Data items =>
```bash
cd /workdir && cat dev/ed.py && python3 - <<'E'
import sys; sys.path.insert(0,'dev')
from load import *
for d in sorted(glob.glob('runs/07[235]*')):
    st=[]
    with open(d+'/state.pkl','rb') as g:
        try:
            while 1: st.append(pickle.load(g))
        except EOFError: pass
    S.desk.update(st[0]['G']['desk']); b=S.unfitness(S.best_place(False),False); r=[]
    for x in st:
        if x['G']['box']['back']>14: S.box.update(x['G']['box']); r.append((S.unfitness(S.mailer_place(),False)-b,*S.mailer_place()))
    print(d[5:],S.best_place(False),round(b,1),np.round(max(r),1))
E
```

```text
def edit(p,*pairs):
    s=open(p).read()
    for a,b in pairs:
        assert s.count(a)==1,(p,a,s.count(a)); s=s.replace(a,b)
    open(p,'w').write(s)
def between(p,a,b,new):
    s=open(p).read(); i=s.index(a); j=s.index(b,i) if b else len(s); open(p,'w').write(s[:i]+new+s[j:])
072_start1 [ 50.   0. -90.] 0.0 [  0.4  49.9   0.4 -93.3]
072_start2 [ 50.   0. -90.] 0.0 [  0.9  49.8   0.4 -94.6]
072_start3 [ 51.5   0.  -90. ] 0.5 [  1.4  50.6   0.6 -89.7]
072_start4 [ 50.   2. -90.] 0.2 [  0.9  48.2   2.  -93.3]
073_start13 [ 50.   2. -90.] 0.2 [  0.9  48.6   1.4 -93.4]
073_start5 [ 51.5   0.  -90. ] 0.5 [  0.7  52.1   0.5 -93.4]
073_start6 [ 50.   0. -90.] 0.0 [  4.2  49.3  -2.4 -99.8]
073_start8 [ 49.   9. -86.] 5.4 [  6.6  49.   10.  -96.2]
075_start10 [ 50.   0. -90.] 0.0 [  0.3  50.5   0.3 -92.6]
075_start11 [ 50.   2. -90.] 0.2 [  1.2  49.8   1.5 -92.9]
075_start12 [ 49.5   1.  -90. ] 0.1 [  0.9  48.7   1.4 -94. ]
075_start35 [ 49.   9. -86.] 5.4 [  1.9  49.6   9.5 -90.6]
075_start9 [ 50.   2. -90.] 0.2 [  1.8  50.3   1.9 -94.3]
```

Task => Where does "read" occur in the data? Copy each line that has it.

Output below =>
    s=open(p).read()
    s=open(p).read(); i=s.index(a); j=s.index(b,i) if b else len(s); open(p,'w').write(s[:i]+new+s[j:])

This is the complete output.